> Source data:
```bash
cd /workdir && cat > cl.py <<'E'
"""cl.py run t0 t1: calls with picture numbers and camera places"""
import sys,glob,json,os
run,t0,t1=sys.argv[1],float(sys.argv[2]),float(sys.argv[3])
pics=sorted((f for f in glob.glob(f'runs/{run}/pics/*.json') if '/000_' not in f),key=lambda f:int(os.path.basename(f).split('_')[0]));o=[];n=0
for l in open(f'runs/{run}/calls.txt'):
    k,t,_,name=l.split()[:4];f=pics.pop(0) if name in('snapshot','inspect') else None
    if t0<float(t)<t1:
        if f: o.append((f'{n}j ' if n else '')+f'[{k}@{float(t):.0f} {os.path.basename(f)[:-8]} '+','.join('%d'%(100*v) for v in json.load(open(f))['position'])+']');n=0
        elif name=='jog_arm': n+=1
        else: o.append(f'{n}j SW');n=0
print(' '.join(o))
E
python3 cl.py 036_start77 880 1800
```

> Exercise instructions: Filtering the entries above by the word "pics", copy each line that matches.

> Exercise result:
pics=sorted((f for f in glob.glob(f'runs/{run}/pics/*.json') if '/000_' not in f),key=lambda f:int(os.path.basename(f).split('_')[0]));o=[];n=0
    k,t,_,name=l.split()[:4];f=pics.pop(0) if name in('snapshot','inspect') else None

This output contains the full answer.